Clément Decomble (20/06/1886 Toulouse – 23/04/1971 Toulouse)
Quelques citations extraites de “Un épisode des relations franco-espagnoles. Les chemins de fer Transpyrénéens, leur histoire diplomatique, leur avenir économique” édité chez A. Pedone, Paris en 1913 :
p39 : “Il ne restait plus, dès lors, en présence que les deux tracés du port de Salau et du Somport. Les commissaires les auraient adoptés tous deux et se seraient prononcés définitivement en leur faveur, si une communication faite au Conseil général des Basses-Pyrénées par la Junte provinciale de Navarre n’avait, au dernier moment, attiré l’attention sur une traversée par les vallées de Mauléon et du Roncal, sous le col d’Urdayté. Cette direction était intéressante parce qu’elle était de nature à remplacer, à elle seule, la percée du Somport et celle des Aldudes.”
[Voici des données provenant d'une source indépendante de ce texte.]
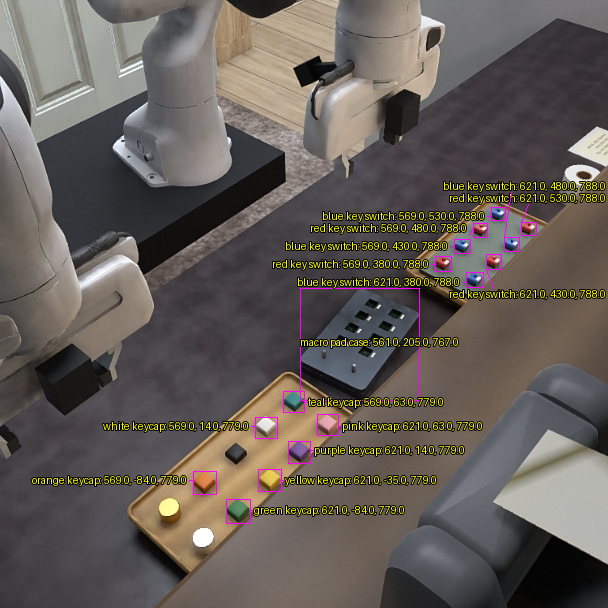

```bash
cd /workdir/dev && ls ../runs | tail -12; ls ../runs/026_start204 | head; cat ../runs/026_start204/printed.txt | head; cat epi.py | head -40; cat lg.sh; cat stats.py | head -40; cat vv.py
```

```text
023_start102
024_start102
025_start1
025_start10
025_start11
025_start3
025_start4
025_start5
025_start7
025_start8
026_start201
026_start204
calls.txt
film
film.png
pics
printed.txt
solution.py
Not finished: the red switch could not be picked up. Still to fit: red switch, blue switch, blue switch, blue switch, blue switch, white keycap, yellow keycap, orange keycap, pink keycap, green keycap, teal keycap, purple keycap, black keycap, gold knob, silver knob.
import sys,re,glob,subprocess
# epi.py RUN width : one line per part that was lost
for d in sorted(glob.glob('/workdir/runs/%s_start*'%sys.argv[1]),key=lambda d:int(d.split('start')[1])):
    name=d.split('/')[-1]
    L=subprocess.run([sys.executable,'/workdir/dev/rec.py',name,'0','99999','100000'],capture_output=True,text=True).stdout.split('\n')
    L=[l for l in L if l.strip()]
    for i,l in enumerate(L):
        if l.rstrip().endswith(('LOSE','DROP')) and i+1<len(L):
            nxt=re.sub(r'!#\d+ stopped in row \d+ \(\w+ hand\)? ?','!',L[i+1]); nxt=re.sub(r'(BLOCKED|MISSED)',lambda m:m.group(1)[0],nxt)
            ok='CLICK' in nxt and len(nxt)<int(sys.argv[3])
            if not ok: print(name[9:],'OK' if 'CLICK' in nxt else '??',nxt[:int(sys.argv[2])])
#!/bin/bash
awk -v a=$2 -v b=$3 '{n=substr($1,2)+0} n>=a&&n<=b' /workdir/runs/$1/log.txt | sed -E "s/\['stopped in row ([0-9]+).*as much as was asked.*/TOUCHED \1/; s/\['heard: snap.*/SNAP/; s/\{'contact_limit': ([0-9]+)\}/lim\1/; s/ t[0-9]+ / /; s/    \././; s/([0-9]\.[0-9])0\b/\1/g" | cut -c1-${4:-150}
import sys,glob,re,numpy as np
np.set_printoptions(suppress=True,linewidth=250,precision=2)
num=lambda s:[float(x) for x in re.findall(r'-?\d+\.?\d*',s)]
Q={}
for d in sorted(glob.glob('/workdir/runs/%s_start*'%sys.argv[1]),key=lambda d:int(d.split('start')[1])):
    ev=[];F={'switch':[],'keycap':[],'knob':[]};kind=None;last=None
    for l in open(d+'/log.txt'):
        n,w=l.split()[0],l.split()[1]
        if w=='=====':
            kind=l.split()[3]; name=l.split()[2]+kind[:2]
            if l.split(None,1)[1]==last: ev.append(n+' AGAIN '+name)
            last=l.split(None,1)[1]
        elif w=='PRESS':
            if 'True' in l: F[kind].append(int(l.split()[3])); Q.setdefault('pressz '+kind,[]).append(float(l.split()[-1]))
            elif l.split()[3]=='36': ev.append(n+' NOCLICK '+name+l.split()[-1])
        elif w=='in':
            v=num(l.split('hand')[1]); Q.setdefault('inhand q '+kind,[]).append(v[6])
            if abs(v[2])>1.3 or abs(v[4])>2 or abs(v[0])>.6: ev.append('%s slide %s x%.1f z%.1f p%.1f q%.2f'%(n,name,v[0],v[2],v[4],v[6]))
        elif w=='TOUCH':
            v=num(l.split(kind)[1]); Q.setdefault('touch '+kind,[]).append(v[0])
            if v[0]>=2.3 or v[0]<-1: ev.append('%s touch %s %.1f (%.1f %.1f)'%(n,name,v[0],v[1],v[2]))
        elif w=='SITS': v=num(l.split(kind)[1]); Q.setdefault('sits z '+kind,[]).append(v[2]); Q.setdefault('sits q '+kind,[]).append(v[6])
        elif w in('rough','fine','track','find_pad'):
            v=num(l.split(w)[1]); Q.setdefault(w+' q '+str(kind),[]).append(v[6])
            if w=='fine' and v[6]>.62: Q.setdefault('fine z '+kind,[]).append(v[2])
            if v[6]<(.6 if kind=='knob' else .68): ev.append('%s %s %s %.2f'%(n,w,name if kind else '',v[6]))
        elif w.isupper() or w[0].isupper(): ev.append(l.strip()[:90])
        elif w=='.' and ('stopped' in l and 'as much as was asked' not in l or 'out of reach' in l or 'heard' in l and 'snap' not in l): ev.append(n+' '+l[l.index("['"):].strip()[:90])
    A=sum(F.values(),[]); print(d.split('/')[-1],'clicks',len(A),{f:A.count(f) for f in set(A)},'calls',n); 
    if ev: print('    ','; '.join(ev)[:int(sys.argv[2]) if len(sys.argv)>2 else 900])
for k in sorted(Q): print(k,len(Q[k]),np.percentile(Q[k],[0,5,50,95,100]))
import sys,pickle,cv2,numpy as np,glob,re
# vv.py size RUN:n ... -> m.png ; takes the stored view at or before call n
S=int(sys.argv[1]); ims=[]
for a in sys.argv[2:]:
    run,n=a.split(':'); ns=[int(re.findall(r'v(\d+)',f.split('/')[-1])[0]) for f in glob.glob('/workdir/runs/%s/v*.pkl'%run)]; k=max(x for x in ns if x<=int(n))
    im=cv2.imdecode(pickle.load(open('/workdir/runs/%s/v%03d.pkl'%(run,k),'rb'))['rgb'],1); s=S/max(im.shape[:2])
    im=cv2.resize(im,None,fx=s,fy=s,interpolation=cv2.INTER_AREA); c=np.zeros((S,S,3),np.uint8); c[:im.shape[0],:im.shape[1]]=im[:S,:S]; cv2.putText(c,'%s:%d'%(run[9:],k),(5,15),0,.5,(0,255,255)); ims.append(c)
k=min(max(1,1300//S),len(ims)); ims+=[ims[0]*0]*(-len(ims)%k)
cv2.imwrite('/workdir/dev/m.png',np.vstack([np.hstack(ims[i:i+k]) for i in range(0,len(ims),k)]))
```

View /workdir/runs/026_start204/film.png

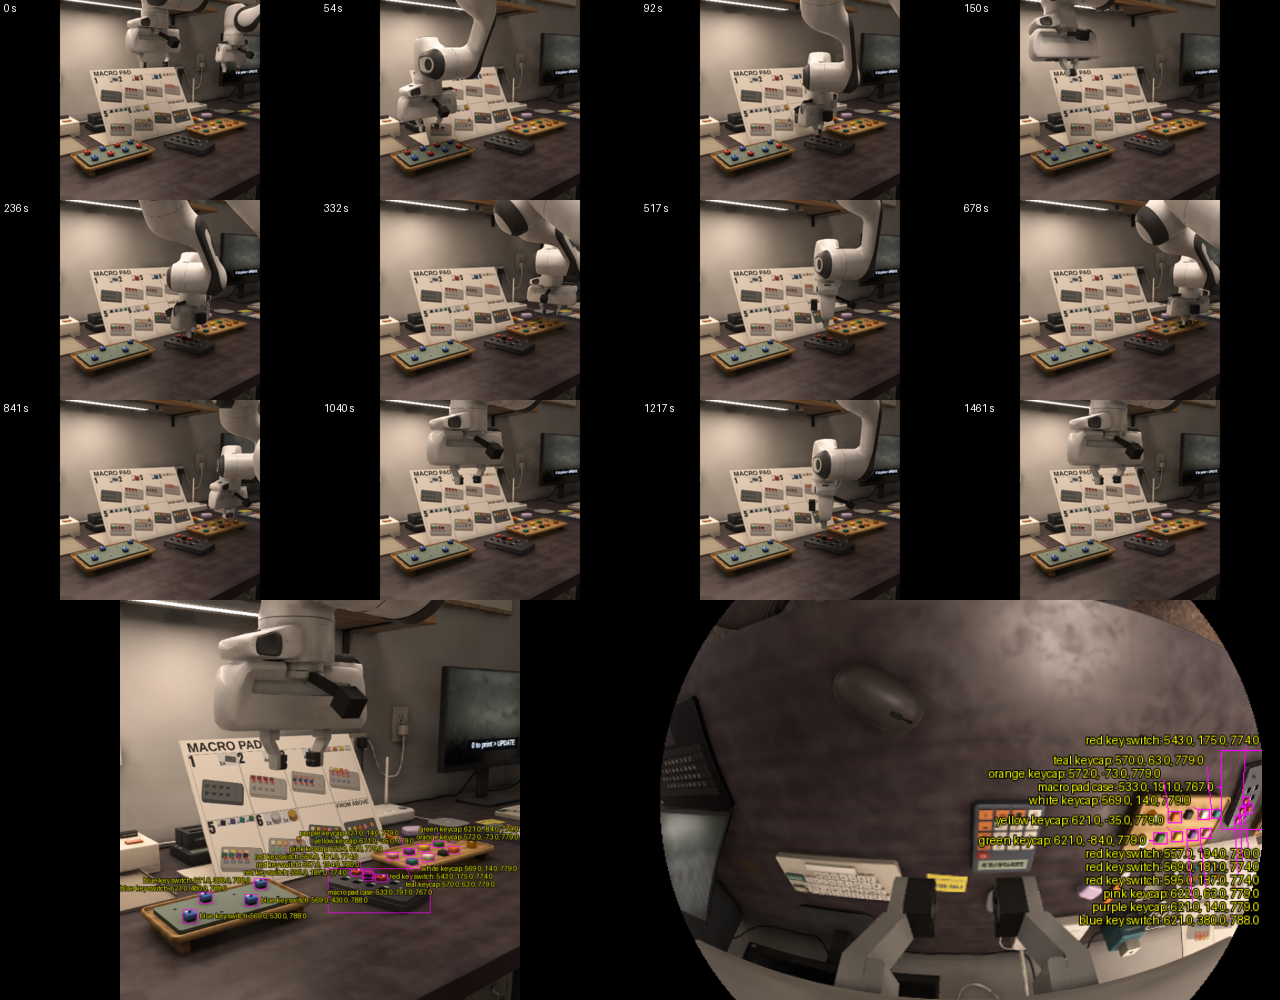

p49 : en citant M. de Arellano lors de la conférence de 1884 “Durant la guerre civile qui a dévasté l’Espagne, cette voie [la voie de Canfranc] a été la seule qui soit restée ouverte pendant plusieurs années au commerce international. S’il en a été ainsi, c’est parce que « l’Aragon est, avec les Castilles, le cœur de l’Espagne… Dans les moments les plus malheureux, cette province a témoigné une fidélité sans bornes au roi et à la patrie et leur a rendu les plus grands services. Le Gouvernement et les Cortès se sont rappelé de ces circonstances et ont déféré aux désirs d’une région aussi intéressante en accordant la concession d’une ligne de chemin de fer que l’Aragon considère comme la seule qui pourrait desservir ses véritables intérêts; Sa Majesté le Roi s’est alors empressé d’inaugurer les travaux, faisant ainsi concevoir des espérances qu’on ne pourrait plus, aujourd’hui, abandonner ».”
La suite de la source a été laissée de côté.